One year after a Danish-born gunman killed a filmmaker and a Jewish security guard in twin attacks in Copenhagen, the country yesterday honoured the victims amid tight security.
On February 14, 2015, Omar El-Hussein, a 22-year-old Dane of Palestinian origin, opened fire with an automatic weapon on a cultural centre where Swedish cartoonist Lars Vilks was among those attending a conference on “art, blasphemy and freedom”.
Danish filmmaker Finn Norgaard, 55, was killed and three policemen were wounded.

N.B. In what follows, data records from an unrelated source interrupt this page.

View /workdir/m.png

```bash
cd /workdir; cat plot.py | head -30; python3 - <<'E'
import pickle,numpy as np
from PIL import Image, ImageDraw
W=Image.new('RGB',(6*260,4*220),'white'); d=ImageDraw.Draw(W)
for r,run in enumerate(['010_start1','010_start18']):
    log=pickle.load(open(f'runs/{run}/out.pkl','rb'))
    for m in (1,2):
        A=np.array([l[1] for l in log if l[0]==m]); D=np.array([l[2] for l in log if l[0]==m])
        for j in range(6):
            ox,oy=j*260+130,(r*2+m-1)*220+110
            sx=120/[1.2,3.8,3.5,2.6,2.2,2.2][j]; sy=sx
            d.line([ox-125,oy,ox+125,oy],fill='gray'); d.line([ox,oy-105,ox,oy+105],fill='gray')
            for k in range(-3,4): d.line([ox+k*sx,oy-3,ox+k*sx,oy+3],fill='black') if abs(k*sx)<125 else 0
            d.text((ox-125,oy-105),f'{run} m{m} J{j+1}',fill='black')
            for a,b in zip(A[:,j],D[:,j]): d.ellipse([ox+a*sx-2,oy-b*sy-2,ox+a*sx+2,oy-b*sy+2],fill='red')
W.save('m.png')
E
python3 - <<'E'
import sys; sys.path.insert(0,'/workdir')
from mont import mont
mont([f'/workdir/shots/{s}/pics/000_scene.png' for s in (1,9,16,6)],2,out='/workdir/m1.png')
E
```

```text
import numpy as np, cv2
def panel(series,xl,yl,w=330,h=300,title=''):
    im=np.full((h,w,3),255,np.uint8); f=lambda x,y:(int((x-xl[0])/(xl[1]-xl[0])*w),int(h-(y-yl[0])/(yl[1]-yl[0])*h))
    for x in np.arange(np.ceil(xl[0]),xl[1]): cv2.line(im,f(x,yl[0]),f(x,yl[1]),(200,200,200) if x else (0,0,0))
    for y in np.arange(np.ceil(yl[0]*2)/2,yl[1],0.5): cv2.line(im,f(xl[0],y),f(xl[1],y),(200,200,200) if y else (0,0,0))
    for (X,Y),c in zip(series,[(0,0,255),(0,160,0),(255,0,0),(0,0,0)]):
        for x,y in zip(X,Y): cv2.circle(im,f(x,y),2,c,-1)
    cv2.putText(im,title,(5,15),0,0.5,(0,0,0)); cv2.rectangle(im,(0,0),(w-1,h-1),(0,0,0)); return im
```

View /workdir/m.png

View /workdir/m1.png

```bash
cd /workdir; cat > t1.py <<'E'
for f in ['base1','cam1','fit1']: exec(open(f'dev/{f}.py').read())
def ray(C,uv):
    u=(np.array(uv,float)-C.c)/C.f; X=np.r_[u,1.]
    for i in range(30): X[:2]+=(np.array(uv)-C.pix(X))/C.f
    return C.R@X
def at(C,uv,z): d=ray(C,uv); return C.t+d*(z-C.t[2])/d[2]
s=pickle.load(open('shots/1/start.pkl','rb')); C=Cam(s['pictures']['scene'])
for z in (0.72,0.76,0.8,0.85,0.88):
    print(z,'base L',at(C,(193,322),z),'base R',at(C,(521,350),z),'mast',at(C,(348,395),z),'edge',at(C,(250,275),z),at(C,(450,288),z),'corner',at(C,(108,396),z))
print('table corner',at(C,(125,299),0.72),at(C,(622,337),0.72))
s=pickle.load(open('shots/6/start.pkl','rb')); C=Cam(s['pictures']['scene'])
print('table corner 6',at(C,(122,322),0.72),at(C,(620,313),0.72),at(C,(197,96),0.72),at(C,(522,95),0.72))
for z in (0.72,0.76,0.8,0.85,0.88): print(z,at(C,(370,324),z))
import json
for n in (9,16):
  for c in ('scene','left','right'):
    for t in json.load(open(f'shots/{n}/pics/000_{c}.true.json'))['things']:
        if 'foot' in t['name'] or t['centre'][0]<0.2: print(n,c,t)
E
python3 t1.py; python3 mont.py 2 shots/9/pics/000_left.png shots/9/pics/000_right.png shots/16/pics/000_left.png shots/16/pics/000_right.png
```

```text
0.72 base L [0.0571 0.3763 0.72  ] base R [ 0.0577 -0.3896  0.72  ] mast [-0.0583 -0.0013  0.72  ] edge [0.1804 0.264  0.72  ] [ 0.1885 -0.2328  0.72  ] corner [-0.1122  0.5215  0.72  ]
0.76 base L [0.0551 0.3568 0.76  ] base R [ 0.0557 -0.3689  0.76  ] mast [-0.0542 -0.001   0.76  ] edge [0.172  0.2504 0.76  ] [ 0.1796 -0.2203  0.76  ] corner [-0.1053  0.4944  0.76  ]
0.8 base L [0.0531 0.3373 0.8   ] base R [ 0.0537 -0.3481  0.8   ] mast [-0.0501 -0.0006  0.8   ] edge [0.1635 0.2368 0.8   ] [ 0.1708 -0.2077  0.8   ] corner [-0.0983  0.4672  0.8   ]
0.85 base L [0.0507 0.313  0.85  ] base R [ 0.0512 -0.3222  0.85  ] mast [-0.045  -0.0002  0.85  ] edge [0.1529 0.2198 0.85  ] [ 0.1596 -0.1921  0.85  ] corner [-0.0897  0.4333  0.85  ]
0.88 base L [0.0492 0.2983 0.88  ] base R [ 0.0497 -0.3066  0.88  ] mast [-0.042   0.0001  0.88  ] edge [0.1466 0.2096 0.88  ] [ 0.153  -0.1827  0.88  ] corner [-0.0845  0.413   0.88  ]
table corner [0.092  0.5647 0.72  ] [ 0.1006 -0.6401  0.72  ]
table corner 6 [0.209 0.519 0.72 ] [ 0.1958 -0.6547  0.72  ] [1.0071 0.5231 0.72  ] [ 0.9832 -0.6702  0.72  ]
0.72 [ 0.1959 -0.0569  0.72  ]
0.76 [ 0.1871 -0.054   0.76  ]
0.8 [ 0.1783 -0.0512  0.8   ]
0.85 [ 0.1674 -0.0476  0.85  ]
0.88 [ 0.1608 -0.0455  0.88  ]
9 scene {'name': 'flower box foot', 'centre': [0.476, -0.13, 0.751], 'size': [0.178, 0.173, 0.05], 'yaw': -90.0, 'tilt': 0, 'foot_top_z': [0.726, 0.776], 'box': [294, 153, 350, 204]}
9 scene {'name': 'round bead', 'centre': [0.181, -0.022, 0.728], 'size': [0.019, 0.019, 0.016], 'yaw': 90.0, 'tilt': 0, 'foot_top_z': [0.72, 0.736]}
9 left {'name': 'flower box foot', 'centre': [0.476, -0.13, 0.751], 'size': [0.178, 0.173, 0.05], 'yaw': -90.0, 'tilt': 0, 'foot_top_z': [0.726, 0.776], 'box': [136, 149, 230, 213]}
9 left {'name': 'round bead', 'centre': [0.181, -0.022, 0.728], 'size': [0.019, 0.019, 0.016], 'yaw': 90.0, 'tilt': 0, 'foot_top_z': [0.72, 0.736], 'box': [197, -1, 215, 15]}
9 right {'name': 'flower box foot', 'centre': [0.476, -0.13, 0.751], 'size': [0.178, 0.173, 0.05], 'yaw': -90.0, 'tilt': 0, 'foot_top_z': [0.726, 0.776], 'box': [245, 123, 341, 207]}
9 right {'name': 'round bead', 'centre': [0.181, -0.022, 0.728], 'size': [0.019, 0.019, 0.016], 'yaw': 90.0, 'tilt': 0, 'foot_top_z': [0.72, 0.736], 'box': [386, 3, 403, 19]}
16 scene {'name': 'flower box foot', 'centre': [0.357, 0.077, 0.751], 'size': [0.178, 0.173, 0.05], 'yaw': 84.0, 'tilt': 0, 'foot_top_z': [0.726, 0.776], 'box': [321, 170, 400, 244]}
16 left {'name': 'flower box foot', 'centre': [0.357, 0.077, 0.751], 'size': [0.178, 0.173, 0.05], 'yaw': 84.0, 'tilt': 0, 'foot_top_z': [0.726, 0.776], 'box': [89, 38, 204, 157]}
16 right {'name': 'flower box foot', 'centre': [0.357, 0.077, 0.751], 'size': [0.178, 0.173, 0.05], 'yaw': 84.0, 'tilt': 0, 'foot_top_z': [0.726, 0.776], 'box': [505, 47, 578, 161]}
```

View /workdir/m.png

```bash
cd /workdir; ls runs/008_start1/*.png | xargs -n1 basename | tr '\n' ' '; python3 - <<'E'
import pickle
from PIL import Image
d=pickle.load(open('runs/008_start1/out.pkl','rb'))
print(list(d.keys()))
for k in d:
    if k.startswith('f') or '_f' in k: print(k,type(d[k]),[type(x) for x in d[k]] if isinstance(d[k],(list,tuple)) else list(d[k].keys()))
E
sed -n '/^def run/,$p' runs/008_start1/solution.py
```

After managing to escape, the assailant shot a 37-year-old Jewish security guard, Dan Uzan, in front of a synagogue, also wounding two police officers.
El-Hussein, seemingly inspired by the attacks on French satirical weekly Charlie Hebdo, was killed a few hours later in a shootout with police in the immigrant-heavy Norrebro district.
Danish Prime Minister Lars Lokke Rasmussen left flowers outside the cultural centre and the city’s main synagogue.
He then attended an event inside parliament organised by the Finn Norgaard Association, a charity set up to support children and young people.
Uzan and Norgaard were commemorated with a chain of 1,800 candles lit on a 3.6km route between the two locations of the attack.
Amid a massive police presence, artist Vilks returned to Copenhagen on Saturday for another event on freedom of expression, this time held inside parliament for security reasons.
“It’s a shame that you can’t be anywhere else. We have to be in a ‘fortress’,” he told AFP.
El-Hussein, who was released from prison weeks before the attacks after serving time for a stabbing, pledged allegiance to the Islamic State militant group on his Facebook account on the day of the attack.
Danish intelligence agency PET has been criticised for failing to act on information from prison services that he was at risk of radicalisation, and former classmates have claimed they tried to warn the police as far back as 2012.
Four men held after the attacks have been charged with helping El-Hussein and will appear in court next month.
French ambassador Francois Zimeray, who had been a speaker at the free speech event that was attacked, said he had seen “a growing awareness” in Denmark “that we have entered a different world where nobody, nowhere, is completely safe from terrorism.”
Danes “have become used to living with terror and don’t let it dominate” life, Magnus Ranstorp, an expert on radical Islamic movements at the Swedish National Defence College who helped Copenhagen city officials devise an anti-radicalisation plan, told AFP.
“Nearly every year” in the past decade, Danish authorities have thwarted attacks linked to the country’s involvement in the Iraq and Afghanistan wars, Ranstorp said.
Over the past year, Denmark’s already tough tone on Muslim immigration has become even tougher, partly as a result of the attacks but also due to Europe’s refugee crisis.
Denmark registered 21,000 asylum applications in 2015, making it one of the top European recipients of refugees in relation to its size.
Once a champion of refugees’ rights, attitudes have gradually shifted in the country along with the rise of the anti-immigration Danish People’s Party over the past 15 years.
And some observers say there had been an increase in anti-Muslim rhetoric since the attacks.
“Some people have used this shooting episode to bring forward their hate speech, it has become a little clearer than before,” said Sami Kucukakin, the chairman of an umbrella group for Danish Muslim organisations.